2.1.4.1.3. Suppressing interference from action impulses (Fig. 3)
Fig. 3.

Fig. 3

RT delta plots for healthy controls and Parkinson’s disease participants in off state and on chronic and acute STN stimulation. Each bin contains the same number of trials, averaged across the subjects in each subgroup. HC show initial increase in interference followed by a drastic suppression of interference (i.e., large negative delta slope) at the slow end of the distribution. PD participants in off state show markedly less proficient suppression of interference from action impulses.

The slope of interference reduction (i.e., final delta plot slope) used to infer the proficiency of inhibitory control was significantly less steep, and in fact a positive slope, for Parkinson’s disease patients (m =.03) compared to a steeply negative slope for HCs (m =−.30) t(32) =3.18, p < .01). According to the DPAS model, this suggests that Parkinson’s disease patients withdrawn from dopamine medications and from DBS were less effective at inhibiting interference from action impulses compared to HCs, a finding that replicates several prior studies of Parkinson’s disease (van Wouwe et al., 2016; Wylie et al., 2012a, b).

Performance of PD Participants in “Off”, “Chronic On”, and “Acute On” DBS States
2.1.4.1.4. Mean interference effects on rt and accuracy (Fig. 1)

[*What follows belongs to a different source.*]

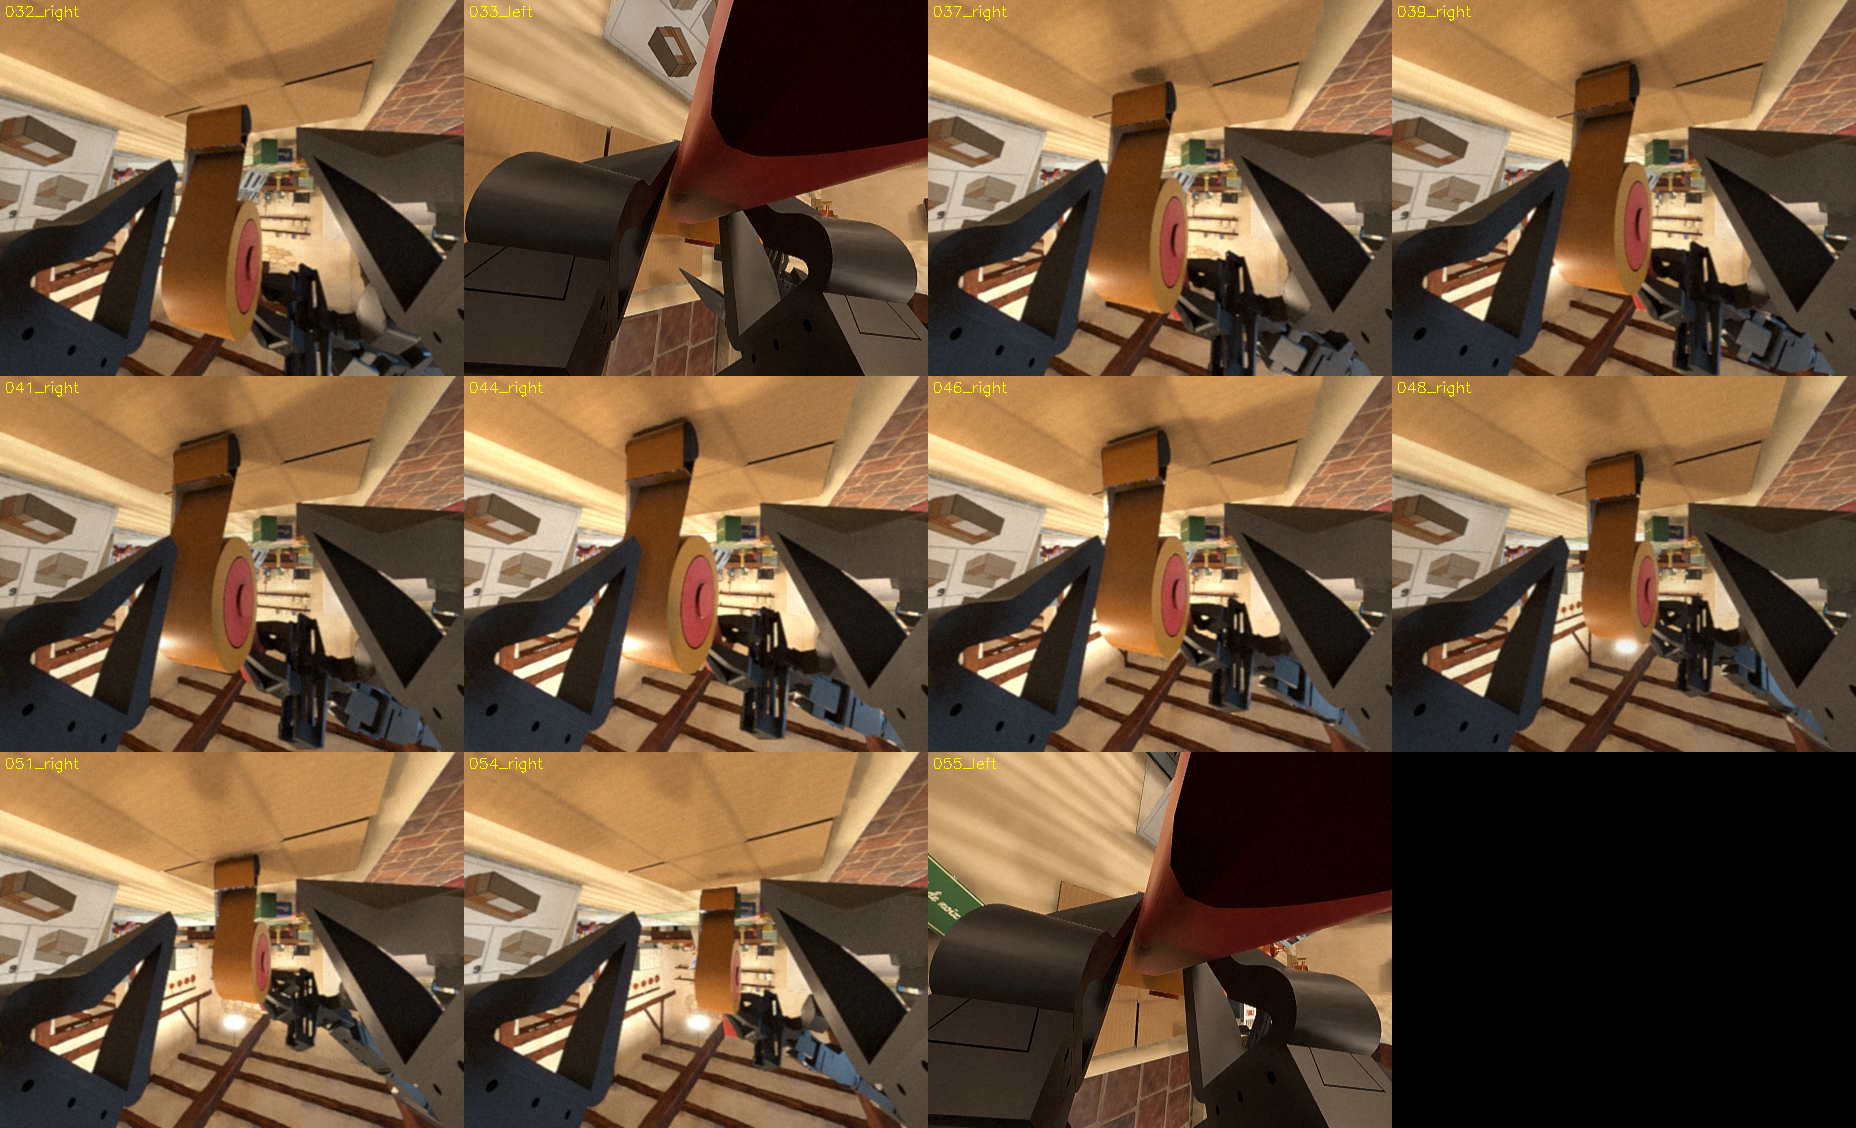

Overall, reaction times (RTs), but not response accuracies, varied by DBS state, with chronic and acute STN DBS states producing a similar, roughly 45 ms, speeding of RTs compared to the DBS off state (DBS State: RT, F(2,22)=7.07, p < .01; Accuracy, F(2,22)=.49, p=.62). A robust Simon effect was produced across all STN DBS states, which was revealed by reactions that were, on average, 28 ms slower and 2.5% less accurate for Nc compared to Cs trials, (Correspondence: RT, F(1,11)=38.56, p < .001; Accuracy, F(1,11)=8.86, p < .05). The magnitude of the Simon effect on mean RT and on mean accuracy rates did not vary as a function of STN DBS state (DBS State x Correspondence: RT, F(2,22)=1.42, p=.26; Accuracy, F(2,22)=.41, p=.67).

2.1.4.1.5. Response capture by incorrect action impulses (Fig. 2)

A focused analysis on the fastest bin of accuracy rates confirmed that the higher percentage of fast impulsive errors on Nc compared to Cs trials (Correspondence F (1,11) =15.57, p < .01) was similar across DBS states (DBS State, F(2,22) =2.59, p=.1; DBS State x Correspondence, F(2,22)=.31, p=.73). Within the conceptual framework of the DPAS model, these results suggest that the strength of impulse capture by incorrect responses was unaffected by STN DBS states in the current investigation. Visual inspection suggests that RTs in the first bin are different across DBS State, therefore we applied a post-hoc analysis to check this. Patients Off DBS were significantly slower (398 ms) in comparison to participants with chronic (345 ms, F(1,11) =15.6, p < .01) and acute DBS (350 ms, F(1,11) =12.0, p < .01), independent of Correspondence, DBS State x Correspondence, F(2,22)=.28, p=.76).

2.1.4.1.6. Suppressing interference from action impulses (Fig. 3)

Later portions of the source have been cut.